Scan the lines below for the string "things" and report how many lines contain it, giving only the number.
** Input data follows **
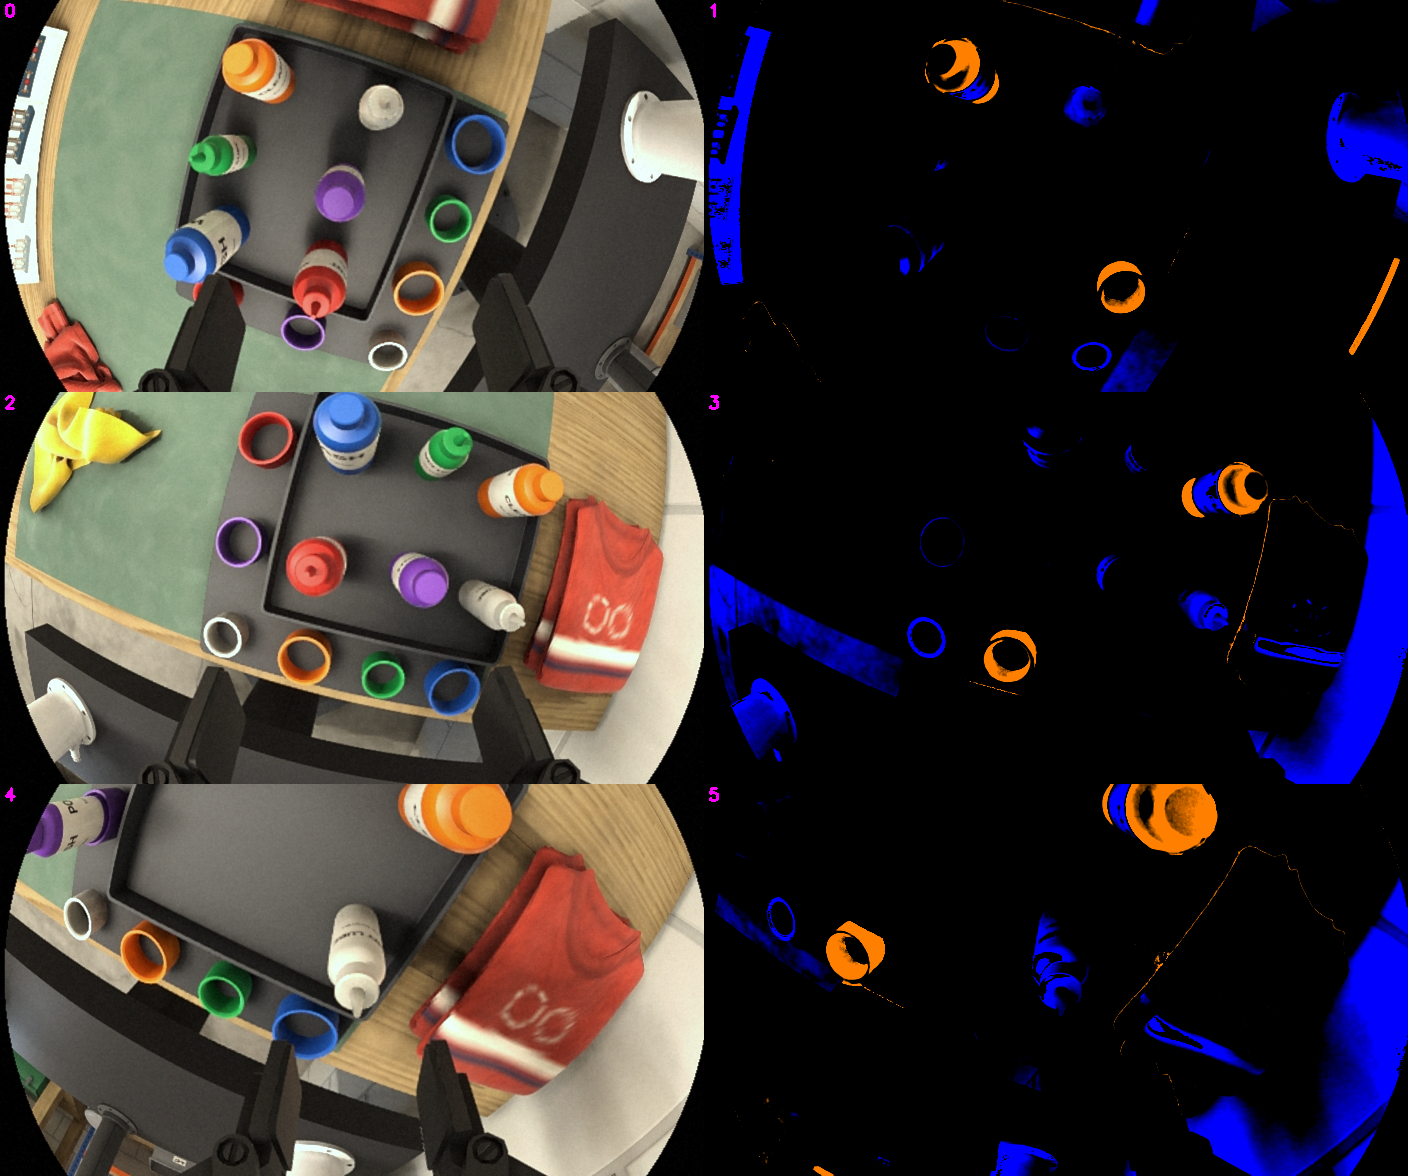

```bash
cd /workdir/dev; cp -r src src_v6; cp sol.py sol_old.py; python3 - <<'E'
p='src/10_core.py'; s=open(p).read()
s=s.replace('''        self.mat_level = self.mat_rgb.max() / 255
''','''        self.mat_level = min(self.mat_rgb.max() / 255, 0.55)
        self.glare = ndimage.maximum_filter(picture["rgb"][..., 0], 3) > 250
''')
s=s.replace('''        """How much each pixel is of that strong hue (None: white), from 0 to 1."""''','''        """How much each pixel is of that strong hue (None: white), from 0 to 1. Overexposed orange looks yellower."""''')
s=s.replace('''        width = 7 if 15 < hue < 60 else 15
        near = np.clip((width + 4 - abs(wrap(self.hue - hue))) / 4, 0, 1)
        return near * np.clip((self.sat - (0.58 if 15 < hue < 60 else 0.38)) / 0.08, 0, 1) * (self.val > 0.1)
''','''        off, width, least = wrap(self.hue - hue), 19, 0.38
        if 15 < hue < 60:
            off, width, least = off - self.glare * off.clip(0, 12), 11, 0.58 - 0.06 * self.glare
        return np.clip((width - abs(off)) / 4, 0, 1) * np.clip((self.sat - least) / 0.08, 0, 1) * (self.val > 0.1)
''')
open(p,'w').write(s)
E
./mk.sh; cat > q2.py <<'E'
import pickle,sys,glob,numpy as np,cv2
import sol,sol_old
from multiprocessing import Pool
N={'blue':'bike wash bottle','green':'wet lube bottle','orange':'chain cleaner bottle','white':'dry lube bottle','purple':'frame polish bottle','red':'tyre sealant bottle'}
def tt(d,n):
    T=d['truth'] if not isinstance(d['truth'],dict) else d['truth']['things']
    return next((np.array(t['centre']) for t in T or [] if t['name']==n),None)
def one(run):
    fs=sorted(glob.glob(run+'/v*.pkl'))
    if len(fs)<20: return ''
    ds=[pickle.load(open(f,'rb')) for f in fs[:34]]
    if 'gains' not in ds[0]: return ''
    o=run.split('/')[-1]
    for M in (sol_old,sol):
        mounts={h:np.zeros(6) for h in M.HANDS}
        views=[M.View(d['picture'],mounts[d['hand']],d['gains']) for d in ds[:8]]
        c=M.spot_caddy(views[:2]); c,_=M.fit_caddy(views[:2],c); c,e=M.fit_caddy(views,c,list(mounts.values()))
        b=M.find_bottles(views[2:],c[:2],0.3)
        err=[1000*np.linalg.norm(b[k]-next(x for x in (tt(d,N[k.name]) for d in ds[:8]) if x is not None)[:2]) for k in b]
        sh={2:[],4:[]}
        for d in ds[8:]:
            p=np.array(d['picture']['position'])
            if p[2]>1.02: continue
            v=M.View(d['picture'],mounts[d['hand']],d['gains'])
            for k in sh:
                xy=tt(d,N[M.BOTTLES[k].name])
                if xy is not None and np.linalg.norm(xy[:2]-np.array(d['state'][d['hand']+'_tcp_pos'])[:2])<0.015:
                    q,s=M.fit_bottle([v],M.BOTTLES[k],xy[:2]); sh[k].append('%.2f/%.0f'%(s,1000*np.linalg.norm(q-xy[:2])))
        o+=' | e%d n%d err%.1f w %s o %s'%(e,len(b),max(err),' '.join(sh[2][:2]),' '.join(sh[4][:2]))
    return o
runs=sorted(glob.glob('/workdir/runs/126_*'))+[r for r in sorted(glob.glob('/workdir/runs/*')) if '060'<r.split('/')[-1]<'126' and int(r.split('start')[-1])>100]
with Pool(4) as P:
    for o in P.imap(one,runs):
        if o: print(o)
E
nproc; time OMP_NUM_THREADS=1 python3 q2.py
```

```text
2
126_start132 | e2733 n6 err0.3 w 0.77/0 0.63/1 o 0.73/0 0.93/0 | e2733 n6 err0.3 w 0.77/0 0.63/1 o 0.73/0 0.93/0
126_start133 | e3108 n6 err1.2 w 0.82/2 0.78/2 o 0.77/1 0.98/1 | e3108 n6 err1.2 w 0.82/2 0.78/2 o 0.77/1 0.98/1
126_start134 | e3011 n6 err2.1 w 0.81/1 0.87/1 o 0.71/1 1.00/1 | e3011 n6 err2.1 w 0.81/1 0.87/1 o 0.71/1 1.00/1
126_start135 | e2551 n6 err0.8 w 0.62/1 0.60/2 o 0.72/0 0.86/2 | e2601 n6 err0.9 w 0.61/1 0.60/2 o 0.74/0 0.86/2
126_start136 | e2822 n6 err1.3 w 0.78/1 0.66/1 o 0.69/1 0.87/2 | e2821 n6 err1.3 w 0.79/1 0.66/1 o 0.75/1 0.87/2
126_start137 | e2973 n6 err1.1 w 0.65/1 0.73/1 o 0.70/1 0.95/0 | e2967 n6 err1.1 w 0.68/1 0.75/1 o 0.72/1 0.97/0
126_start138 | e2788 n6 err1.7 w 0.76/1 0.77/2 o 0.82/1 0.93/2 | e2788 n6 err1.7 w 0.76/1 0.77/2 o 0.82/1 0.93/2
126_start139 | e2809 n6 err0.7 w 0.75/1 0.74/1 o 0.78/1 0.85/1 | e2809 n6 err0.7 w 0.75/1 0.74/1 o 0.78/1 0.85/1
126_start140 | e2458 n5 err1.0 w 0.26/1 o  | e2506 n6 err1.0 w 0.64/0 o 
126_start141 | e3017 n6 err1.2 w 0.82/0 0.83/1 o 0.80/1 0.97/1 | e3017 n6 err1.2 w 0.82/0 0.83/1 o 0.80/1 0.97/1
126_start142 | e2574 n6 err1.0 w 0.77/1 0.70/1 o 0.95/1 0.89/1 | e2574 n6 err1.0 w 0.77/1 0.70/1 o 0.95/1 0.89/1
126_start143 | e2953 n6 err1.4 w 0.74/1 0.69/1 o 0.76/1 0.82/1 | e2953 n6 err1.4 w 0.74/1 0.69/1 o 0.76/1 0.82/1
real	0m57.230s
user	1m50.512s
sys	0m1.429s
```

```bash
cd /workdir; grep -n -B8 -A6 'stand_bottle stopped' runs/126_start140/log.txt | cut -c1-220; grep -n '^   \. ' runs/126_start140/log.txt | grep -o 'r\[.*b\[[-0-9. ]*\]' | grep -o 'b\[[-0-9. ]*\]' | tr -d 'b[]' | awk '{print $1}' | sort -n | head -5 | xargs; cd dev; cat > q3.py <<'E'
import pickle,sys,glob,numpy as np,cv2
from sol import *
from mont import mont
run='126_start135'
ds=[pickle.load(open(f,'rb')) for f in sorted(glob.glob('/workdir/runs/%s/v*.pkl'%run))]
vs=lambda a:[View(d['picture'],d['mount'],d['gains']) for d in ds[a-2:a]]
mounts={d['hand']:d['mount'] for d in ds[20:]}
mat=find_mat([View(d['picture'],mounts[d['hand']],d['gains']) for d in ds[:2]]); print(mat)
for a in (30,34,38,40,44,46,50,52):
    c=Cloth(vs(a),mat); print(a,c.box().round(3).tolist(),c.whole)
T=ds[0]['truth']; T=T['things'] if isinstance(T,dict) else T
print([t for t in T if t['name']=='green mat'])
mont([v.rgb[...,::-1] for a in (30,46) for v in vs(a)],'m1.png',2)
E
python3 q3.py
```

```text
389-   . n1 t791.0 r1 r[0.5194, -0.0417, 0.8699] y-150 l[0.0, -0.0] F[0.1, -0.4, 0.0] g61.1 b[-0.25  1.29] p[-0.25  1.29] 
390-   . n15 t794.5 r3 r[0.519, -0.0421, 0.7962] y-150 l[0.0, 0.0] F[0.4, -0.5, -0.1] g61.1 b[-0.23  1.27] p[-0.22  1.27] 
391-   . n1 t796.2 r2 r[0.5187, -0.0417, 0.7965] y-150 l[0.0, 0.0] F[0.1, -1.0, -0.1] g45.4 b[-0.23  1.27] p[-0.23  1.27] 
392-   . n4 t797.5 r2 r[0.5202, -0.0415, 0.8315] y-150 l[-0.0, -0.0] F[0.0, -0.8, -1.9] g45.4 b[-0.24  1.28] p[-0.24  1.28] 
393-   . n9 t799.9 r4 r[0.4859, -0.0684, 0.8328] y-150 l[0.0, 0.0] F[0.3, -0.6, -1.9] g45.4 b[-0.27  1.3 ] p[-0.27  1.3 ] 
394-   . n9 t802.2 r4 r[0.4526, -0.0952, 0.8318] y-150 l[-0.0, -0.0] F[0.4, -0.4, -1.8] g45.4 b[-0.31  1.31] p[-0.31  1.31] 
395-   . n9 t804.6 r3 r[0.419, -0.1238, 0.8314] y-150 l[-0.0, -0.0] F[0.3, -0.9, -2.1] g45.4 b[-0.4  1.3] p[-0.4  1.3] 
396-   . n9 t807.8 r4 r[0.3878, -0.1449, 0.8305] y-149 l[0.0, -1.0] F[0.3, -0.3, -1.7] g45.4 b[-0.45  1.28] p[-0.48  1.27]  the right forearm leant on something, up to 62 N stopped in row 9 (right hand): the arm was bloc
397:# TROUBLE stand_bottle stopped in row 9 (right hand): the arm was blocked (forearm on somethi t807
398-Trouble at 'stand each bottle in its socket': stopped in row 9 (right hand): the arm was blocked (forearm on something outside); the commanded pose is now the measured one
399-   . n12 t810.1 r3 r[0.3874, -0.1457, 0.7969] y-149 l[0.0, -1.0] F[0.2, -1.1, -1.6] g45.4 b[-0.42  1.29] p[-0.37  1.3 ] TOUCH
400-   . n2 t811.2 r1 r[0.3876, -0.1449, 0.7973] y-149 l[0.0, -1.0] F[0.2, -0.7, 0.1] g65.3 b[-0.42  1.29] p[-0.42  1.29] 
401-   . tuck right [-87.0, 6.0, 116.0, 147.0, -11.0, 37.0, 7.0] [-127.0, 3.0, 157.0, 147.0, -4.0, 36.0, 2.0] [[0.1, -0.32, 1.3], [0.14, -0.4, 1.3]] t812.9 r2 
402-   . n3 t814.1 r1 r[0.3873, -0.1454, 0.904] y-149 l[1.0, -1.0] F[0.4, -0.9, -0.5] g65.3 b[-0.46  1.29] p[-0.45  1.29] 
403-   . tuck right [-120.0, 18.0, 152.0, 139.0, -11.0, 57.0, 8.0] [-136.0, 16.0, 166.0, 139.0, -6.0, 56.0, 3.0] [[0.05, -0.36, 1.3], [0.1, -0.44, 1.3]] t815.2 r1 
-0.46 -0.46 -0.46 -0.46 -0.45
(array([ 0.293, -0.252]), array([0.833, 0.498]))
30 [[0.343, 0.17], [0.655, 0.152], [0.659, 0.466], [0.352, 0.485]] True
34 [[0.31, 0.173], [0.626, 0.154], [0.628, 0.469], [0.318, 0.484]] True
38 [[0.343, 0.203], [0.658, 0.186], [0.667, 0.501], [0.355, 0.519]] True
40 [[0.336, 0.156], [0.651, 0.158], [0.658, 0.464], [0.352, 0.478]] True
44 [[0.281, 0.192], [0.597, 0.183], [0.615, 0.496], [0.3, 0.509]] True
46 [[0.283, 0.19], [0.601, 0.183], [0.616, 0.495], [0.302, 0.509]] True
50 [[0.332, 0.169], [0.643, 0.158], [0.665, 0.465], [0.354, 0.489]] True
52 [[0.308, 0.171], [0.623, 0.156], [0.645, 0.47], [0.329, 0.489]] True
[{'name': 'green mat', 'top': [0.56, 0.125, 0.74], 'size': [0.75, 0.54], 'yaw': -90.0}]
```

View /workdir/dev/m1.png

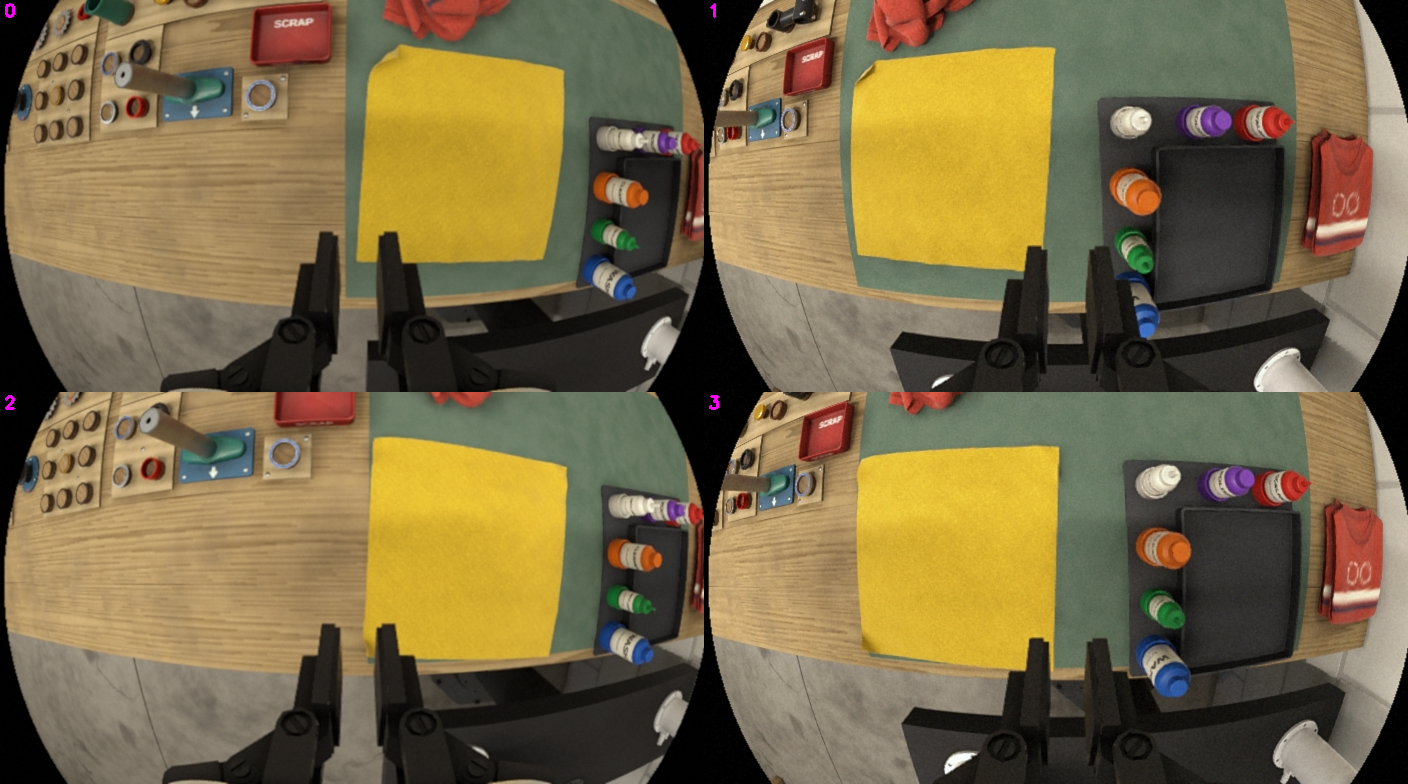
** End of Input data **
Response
2